Great Travels: The Heidelberg Project

Last summer, I had the profound pleasure of visiting 3600 Heidelburg St., Detroit, Michigan. Spanning across blocks of urban Detroit’s east side sits one of the most extraordinary real-life art installations in the U.S., the Heidelberg Project.

The Motor City, the poster child of the Rust Belt Decay in American, saw the massive exodus of manufacturing jobs and workers by the 1970s. Once the engine of American capitalism has then been relegated to rubbles and run-down shacks and solitary flotsams of infrastructure untended on weed-strewn sidewalks. But since then the abandoned city became a frontier-land for artists, local and abroad. In the spirit of recovery, it became a hunting ground for unexpected inspirations. It was then the Heidelberg Project was born.

It’s about the graffiti. It’s about the rubbles. It’s about the rag dolls and the broken piano that sits on the sidewalk. It’s about those painted polka dots draping unoccupied house and the sculpture of derelict bicycles and shopping carts, curated by the people. It’s about that idea of the sum bigger than its individual parts. It’s about the souls who sacrificed their time and energies to bring the community back into hope, into laughter, into that sense of wonder about their future and beyond. 

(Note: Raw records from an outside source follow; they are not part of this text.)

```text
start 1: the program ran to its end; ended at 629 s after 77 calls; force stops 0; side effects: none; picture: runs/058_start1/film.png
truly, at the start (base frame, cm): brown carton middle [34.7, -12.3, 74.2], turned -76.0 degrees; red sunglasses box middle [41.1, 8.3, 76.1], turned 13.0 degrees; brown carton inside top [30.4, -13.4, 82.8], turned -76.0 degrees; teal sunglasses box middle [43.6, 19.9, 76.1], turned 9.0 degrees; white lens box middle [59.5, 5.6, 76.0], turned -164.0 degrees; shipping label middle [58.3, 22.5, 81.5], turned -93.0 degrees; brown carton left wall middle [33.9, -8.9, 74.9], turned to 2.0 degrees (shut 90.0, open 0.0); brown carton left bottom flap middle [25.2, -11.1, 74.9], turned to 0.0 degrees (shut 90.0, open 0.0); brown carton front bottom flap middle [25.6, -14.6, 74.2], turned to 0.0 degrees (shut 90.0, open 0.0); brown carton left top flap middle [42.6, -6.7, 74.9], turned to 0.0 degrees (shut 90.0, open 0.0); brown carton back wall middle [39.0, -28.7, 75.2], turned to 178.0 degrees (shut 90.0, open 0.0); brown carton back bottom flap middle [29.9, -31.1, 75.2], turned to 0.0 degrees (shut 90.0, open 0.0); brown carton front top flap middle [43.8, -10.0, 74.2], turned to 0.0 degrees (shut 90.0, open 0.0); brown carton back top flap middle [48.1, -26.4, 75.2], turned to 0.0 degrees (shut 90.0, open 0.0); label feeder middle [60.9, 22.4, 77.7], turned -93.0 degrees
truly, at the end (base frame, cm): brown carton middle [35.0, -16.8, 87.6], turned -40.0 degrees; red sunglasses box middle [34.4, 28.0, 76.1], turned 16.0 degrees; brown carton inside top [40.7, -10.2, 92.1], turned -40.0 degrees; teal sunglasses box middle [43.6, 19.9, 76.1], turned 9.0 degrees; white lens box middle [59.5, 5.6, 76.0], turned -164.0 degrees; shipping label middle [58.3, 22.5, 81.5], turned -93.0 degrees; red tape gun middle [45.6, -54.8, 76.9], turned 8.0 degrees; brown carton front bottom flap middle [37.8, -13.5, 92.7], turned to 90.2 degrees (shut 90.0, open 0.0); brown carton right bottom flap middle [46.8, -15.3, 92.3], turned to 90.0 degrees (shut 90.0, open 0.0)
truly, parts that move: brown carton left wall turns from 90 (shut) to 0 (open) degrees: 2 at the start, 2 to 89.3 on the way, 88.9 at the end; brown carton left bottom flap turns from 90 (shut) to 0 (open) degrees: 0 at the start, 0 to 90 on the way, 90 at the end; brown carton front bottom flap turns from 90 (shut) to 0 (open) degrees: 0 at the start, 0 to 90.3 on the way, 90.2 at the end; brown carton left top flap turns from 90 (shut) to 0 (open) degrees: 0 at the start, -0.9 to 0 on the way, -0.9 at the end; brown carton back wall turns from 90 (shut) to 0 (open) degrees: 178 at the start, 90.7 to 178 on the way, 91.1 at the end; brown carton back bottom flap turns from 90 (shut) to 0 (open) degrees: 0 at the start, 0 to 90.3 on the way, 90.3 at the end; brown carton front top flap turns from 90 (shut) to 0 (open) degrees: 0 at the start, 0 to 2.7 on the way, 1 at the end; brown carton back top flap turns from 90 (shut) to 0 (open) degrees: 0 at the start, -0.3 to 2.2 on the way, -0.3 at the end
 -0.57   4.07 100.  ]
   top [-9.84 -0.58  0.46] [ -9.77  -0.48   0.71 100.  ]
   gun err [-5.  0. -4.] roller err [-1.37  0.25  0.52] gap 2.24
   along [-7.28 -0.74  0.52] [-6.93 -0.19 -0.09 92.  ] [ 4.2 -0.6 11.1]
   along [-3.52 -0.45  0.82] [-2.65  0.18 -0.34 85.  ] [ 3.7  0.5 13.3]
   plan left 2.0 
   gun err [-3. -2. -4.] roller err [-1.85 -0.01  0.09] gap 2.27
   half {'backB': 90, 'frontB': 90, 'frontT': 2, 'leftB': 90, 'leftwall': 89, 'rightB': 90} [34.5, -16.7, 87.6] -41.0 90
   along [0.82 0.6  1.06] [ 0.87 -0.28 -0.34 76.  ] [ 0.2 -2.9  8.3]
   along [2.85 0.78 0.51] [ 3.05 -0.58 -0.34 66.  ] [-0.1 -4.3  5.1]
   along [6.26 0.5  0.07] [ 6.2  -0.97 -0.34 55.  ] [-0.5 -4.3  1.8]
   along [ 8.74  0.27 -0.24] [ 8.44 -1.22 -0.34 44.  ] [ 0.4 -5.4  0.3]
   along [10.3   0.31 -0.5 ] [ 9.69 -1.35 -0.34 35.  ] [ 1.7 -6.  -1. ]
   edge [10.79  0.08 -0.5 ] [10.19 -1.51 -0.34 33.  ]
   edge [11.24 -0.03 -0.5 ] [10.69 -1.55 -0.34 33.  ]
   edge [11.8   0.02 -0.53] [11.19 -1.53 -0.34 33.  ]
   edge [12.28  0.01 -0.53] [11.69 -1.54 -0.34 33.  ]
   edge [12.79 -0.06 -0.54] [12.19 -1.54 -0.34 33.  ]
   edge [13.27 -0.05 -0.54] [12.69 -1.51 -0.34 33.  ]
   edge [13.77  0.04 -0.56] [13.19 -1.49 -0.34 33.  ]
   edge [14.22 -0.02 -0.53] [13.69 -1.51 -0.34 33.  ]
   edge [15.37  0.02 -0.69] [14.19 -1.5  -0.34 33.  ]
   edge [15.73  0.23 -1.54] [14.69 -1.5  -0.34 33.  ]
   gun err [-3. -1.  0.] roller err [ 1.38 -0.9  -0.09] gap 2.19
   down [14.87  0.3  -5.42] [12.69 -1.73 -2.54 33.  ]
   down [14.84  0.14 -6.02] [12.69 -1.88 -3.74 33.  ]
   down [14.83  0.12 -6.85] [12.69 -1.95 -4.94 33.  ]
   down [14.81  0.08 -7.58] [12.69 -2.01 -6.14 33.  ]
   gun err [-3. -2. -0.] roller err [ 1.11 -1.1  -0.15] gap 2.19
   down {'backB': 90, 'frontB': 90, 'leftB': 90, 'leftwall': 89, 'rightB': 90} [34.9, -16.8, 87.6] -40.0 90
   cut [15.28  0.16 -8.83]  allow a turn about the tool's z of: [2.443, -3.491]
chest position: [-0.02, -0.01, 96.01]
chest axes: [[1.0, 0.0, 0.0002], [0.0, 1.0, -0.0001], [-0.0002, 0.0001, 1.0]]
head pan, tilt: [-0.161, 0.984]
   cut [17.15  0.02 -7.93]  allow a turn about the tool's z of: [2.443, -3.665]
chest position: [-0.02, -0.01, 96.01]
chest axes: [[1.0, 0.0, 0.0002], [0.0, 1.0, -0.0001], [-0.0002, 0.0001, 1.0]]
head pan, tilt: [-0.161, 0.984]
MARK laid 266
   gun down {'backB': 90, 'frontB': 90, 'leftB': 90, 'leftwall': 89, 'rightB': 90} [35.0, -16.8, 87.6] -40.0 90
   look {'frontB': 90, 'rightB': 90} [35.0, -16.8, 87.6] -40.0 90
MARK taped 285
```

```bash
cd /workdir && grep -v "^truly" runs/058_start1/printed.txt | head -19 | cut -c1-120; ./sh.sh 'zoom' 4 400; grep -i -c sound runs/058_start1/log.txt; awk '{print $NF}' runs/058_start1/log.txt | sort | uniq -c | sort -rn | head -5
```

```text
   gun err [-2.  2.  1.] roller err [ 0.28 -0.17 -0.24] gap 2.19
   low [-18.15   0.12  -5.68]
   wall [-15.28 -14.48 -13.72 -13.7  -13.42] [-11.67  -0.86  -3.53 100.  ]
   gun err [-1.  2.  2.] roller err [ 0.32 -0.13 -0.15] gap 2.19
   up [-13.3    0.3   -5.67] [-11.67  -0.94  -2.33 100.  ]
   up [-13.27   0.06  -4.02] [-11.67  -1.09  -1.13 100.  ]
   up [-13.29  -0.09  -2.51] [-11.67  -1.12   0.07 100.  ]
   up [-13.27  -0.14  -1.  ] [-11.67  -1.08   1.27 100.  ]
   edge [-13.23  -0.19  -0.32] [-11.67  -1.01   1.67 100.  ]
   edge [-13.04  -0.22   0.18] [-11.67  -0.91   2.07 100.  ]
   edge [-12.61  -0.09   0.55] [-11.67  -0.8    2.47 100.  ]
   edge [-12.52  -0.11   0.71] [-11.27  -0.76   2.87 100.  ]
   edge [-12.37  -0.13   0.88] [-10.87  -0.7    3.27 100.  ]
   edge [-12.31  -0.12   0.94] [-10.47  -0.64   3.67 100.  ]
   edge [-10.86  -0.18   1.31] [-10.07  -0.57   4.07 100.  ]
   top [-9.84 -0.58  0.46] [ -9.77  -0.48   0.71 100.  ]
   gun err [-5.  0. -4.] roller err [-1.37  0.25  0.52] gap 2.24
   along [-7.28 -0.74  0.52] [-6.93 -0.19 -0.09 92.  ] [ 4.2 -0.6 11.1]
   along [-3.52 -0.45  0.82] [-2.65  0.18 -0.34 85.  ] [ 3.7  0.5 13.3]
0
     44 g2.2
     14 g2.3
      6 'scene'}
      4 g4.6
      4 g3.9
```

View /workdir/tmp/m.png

The Heidelberg Project is recognized around the globe as a demonstration of the power and creativity nested in the populace and the community. It is an embodiment of what art can empower at its best: a forum for healing and acceptance, celebration and discussion. It shows that art can be a solution. It can be a voice against institutions and government, a power of transformation against decrepitude. It can break the cycle of disenchantment of forgotten neighborhoods, of the once thriving and proud but since then blighted city of Detroit. It was truly an inspiration to me.